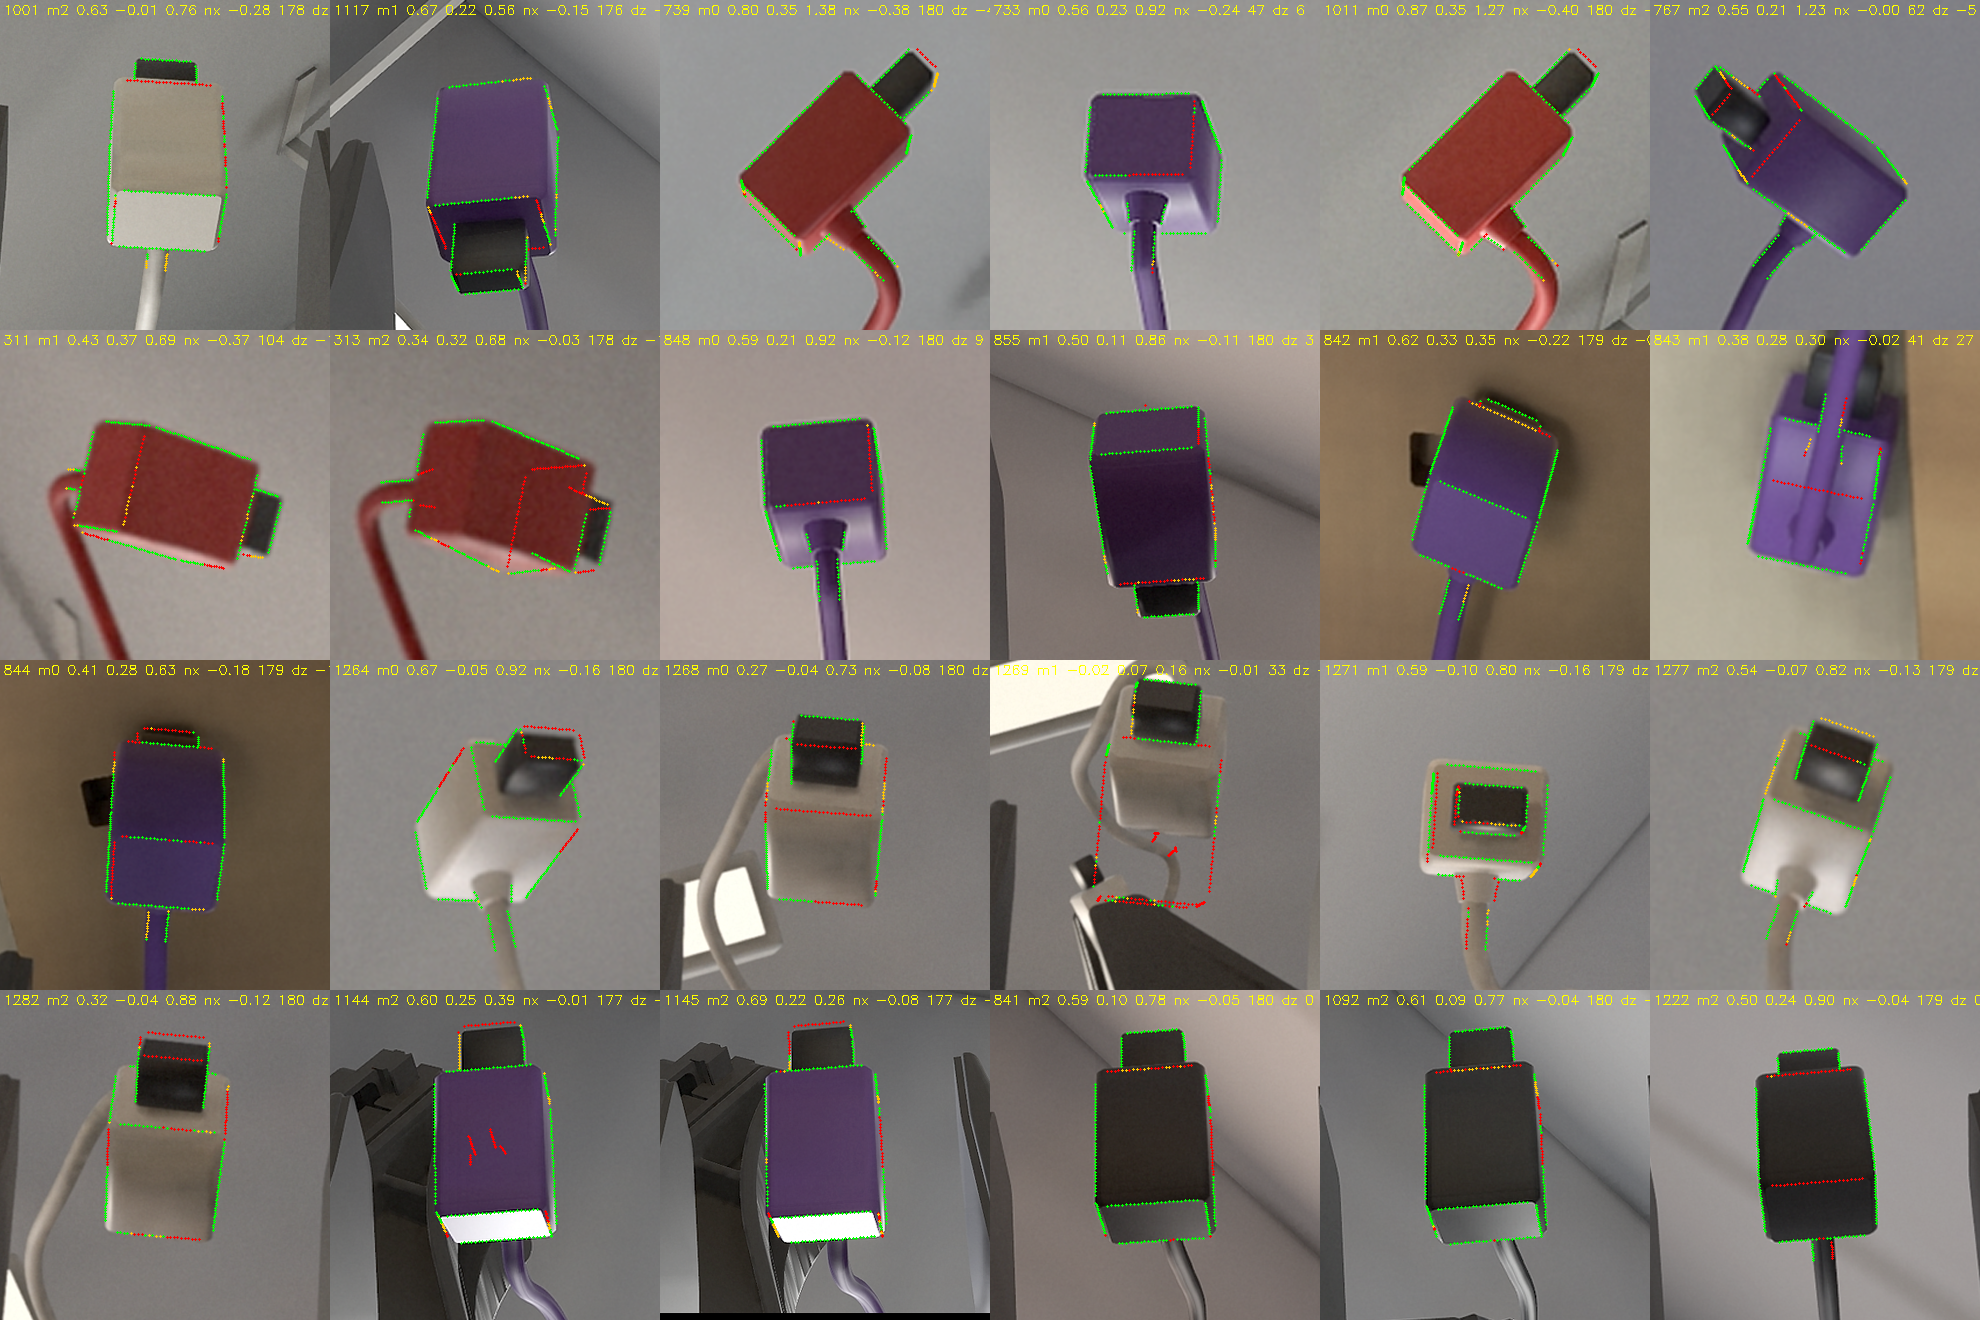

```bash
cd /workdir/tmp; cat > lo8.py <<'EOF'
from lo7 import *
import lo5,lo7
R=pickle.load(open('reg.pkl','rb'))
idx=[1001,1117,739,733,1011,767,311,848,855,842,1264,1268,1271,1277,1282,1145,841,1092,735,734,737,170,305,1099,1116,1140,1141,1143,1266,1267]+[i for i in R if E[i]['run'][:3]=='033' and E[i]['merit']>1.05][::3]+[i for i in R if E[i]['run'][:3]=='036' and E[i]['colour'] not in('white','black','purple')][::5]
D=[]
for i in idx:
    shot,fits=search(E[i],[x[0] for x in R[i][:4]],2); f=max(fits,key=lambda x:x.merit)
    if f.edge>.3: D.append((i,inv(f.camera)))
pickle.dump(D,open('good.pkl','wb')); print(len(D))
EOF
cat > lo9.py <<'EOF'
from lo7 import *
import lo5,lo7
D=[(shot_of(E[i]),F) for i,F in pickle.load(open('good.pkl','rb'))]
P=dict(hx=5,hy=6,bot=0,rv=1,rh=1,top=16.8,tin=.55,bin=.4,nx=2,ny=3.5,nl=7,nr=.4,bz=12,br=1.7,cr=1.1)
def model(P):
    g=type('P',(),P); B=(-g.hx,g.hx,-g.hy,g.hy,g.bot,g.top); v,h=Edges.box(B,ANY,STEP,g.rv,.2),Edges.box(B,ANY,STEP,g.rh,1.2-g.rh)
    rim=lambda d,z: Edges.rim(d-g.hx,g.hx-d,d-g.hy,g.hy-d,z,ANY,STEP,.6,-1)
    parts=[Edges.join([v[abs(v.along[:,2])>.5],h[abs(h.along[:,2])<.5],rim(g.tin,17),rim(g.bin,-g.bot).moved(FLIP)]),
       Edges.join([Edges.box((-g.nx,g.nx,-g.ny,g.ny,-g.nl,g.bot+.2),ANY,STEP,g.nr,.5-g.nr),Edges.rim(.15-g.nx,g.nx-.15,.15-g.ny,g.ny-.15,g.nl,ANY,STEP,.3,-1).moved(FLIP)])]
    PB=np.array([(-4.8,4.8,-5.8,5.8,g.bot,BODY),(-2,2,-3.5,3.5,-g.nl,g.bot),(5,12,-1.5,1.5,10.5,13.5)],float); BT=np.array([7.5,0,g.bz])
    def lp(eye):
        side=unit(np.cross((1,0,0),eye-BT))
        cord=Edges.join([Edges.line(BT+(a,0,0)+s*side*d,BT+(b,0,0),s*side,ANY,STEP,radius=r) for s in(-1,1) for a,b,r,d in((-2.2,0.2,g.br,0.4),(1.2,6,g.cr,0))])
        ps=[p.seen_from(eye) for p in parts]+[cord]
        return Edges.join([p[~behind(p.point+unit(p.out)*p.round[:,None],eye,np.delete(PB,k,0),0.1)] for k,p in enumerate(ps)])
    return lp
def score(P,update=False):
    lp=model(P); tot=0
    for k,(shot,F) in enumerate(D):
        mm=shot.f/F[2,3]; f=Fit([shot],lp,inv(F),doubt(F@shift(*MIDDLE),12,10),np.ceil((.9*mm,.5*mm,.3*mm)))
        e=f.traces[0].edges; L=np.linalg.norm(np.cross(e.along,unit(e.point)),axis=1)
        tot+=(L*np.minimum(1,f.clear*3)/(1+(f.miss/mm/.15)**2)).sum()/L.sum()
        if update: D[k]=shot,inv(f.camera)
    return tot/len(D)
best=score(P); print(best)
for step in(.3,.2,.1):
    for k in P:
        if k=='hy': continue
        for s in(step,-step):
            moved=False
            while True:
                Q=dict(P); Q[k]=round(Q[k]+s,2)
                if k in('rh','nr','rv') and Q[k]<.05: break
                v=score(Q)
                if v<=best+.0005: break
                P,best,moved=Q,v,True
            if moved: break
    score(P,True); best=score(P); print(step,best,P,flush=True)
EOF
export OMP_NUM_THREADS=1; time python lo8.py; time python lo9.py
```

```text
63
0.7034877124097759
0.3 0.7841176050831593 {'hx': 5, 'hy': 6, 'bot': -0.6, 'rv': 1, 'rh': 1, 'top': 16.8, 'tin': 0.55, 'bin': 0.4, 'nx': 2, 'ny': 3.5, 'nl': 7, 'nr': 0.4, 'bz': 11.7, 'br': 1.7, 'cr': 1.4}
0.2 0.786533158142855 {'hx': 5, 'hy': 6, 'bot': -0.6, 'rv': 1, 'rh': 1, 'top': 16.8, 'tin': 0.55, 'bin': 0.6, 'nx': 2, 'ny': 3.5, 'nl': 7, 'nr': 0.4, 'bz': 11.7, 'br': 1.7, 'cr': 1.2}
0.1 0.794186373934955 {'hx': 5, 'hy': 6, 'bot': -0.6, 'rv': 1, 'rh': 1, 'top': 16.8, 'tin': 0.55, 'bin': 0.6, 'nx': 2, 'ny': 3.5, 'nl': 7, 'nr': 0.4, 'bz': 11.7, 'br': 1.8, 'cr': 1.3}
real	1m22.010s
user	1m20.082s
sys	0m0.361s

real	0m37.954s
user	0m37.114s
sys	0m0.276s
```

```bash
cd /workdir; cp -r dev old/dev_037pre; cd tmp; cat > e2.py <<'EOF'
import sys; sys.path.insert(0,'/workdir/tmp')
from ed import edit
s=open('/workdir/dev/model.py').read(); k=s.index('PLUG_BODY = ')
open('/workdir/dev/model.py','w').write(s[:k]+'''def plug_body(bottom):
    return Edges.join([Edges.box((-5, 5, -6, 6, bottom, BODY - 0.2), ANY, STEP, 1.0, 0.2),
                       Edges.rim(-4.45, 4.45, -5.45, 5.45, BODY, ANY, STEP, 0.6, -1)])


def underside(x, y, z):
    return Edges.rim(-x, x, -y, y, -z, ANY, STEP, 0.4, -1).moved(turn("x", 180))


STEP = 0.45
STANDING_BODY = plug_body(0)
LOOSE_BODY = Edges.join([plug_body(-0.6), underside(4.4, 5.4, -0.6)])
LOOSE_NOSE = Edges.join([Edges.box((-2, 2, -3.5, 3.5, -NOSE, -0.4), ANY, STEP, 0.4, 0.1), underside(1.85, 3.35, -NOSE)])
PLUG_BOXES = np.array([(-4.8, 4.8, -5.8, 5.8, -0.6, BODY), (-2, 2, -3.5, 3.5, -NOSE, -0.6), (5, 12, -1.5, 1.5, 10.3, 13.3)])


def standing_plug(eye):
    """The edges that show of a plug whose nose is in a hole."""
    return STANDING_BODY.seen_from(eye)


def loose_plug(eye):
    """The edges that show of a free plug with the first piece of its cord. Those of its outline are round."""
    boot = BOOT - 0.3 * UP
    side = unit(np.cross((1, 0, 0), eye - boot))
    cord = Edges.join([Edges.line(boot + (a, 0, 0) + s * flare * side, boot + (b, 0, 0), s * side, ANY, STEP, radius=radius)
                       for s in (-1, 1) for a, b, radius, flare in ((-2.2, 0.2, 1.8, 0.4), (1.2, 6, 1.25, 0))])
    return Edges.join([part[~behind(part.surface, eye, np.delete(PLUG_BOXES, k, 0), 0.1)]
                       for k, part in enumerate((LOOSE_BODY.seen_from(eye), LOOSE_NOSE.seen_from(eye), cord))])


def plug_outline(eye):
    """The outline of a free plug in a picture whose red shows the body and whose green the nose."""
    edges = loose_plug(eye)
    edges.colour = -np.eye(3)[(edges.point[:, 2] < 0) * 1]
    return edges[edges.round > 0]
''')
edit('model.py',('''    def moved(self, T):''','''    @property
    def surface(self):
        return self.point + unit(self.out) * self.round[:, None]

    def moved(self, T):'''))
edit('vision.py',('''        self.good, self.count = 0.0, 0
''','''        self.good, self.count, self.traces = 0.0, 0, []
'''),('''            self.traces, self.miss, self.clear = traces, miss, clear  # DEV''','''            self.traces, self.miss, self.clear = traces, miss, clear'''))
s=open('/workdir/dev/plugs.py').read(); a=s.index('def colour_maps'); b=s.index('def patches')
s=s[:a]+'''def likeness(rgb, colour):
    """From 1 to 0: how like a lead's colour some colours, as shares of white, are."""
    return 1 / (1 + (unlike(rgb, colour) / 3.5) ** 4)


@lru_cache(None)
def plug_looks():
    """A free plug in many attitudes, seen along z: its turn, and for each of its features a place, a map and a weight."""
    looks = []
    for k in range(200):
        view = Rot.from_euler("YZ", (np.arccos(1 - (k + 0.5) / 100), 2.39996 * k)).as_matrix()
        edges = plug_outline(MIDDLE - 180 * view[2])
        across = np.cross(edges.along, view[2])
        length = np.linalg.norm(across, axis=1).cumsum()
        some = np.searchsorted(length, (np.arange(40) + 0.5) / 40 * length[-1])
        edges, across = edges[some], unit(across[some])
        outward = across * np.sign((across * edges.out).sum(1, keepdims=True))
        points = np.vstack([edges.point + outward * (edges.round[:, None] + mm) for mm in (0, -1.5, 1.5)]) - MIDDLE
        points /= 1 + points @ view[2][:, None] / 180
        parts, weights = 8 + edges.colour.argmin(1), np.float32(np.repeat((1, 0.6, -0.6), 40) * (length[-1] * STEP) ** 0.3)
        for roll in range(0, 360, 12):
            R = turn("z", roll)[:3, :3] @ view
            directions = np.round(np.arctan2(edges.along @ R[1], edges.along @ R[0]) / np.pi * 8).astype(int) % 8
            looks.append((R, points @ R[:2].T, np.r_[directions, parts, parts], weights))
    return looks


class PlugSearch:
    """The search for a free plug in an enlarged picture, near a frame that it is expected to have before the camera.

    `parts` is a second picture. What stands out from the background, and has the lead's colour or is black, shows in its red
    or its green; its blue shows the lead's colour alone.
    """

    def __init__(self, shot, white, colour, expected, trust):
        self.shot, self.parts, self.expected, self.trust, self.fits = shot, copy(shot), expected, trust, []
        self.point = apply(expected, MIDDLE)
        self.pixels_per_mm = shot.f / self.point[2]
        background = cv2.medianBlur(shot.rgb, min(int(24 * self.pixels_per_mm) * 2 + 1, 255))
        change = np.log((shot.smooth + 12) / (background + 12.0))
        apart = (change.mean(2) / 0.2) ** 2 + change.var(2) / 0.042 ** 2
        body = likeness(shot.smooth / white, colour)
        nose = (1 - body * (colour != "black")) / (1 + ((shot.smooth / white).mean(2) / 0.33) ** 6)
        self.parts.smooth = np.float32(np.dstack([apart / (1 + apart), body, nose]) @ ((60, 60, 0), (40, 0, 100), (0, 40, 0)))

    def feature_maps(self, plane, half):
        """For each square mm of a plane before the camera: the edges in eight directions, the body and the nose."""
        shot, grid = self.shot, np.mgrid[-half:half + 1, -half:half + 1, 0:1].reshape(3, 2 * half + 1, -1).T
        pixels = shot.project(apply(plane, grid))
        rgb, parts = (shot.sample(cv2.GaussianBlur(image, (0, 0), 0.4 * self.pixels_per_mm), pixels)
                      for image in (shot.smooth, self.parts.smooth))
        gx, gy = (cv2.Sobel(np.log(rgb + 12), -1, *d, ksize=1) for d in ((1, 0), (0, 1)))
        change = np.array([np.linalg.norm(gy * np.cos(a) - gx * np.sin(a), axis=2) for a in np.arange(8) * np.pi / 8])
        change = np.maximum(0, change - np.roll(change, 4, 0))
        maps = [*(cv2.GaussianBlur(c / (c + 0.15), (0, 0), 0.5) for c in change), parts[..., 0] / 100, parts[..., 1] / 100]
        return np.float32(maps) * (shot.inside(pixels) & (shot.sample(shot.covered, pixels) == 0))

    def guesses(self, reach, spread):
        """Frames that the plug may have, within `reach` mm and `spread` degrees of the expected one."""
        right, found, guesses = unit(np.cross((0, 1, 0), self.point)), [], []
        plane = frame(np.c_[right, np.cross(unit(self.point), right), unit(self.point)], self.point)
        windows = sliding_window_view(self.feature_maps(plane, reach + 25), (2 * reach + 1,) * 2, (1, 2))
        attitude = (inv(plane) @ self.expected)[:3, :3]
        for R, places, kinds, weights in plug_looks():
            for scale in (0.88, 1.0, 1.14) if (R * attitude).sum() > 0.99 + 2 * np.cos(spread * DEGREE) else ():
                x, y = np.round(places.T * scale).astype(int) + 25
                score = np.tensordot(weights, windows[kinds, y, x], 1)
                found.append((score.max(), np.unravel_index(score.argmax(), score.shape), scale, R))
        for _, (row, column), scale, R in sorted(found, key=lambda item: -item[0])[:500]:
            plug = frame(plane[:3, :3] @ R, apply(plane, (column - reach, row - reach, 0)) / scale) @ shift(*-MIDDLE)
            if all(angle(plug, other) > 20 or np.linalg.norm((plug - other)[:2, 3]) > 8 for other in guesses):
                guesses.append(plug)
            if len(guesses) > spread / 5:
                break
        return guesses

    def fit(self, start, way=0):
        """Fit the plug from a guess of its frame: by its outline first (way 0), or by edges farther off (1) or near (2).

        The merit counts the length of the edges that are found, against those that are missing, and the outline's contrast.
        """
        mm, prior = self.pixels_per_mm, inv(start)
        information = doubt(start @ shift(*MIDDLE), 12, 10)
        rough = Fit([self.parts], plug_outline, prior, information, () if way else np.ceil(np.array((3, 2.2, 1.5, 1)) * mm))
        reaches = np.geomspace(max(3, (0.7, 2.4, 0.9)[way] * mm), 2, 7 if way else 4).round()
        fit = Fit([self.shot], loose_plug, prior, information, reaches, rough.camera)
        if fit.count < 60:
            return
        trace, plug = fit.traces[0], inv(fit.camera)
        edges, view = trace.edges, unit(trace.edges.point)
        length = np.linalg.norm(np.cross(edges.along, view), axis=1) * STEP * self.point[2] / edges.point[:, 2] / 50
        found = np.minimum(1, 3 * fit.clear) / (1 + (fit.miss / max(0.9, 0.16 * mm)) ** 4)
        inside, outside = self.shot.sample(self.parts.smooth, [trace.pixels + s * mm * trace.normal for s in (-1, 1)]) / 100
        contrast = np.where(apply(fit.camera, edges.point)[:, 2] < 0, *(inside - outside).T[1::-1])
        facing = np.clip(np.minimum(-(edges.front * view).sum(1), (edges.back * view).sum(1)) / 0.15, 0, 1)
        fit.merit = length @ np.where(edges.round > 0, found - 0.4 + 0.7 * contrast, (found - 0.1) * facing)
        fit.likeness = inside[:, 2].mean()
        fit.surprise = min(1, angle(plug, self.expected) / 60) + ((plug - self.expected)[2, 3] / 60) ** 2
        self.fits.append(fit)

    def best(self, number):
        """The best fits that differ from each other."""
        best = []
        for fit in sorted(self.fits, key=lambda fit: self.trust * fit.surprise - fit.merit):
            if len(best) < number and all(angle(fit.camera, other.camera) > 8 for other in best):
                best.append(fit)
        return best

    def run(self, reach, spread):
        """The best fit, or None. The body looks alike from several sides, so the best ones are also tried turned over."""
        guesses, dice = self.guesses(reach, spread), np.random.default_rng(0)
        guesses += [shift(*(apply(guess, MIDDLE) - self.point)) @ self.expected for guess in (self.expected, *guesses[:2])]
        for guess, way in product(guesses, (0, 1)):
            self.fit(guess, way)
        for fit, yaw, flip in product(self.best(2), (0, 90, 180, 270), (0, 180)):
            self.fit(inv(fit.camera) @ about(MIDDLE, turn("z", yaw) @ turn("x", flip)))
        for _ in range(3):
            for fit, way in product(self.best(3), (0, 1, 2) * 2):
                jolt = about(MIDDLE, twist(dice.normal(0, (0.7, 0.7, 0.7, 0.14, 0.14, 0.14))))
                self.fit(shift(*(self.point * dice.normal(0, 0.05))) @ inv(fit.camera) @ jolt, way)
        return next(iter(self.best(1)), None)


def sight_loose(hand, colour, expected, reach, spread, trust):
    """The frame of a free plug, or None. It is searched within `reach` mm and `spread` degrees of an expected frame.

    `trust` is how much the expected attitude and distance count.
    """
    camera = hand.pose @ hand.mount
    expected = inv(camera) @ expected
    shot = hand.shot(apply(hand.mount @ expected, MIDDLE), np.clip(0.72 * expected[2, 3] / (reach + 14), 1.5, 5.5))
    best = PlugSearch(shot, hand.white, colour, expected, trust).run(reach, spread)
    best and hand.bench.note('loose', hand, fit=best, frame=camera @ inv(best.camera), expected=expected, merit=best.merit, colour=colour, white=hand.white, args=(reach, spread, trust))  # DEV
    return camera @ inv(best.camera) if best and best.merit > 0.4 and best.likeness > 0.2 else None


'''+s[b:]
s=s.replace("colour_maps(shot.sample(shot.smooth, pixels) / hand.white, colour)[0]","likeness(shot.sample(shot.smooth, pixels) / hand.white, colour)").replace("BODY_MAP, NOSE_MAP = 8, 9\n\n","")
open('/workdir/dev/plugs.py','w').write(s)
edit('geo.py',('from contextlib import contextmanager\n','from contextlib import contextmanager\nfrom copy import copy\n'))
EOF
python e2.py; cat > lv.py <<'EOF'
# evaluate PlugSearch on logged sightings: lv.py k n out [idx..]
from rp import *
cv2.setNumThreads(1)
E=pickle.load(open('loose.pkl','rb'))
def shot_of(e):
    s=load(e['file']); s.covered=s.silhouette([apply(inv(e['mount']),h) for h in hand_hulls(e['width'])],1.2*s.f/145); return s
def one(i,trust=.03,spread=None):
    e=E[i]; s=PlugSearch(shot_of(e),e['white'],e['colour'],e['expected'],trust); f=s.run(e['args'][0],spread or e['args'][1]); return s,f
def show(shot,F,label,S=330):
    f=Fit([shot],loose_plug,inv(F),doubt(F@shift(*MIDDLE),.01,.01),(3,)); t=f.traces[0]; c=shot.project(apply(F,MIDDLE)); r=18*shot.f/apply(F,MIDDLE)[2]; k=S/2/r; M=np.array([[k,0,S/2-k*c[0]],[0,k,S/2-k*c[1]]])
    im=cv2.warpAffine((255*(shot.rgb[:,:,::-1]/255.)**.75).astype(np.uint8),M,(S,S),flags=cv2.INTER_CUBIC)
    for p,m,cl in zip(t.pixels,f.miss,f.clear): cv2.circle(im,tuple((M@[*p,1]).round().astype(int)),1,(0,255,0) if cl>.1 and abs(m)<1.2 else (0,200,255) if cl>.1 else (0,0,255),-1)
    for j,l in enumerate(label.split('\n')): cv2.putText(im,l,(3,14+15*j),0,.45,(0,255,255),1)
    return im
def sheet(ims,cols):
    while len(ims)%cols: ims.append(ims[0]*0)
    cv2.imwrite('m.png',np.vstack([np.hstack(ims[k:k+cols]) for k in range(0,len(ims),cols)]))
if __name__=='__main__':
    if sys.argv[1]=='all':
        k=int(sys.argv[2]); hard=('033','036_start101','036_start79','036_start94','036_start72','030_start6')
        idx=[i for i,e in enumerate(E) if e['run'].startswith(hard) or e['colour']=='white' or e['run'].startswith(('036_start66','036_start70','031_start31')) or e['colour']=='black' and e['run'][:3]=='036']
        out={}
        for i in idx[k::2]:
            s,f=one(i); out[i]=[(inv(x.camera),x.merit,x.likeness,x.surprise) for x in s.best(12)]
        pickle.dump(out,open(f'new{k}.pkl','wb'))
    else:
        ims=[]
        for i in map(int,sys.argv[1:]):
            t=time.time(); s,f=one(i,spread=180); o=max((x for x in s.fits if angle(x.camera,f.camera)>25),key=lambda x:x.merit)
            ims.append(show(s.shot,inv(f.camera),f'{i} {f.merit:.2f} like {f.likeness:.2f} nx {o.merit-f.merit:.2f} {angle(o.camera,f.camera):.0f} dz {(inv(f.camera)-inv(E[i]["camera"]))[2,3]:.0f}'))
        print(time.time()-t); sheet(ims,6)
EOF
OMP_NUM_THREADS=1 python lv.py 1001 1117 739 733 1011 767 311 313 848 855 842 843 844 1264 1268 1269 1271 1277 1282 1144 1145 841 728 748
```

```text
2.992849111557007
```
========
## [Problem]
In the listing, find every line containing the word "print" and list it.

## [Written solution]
pickle.dump(D,open('good.pkl','wb')); print(len(D))
best=score(P); print(best)
    score(P,True); best=score(P); print(step,best,P,flush=True)
        print(time.time()-t); sheet(ims,6)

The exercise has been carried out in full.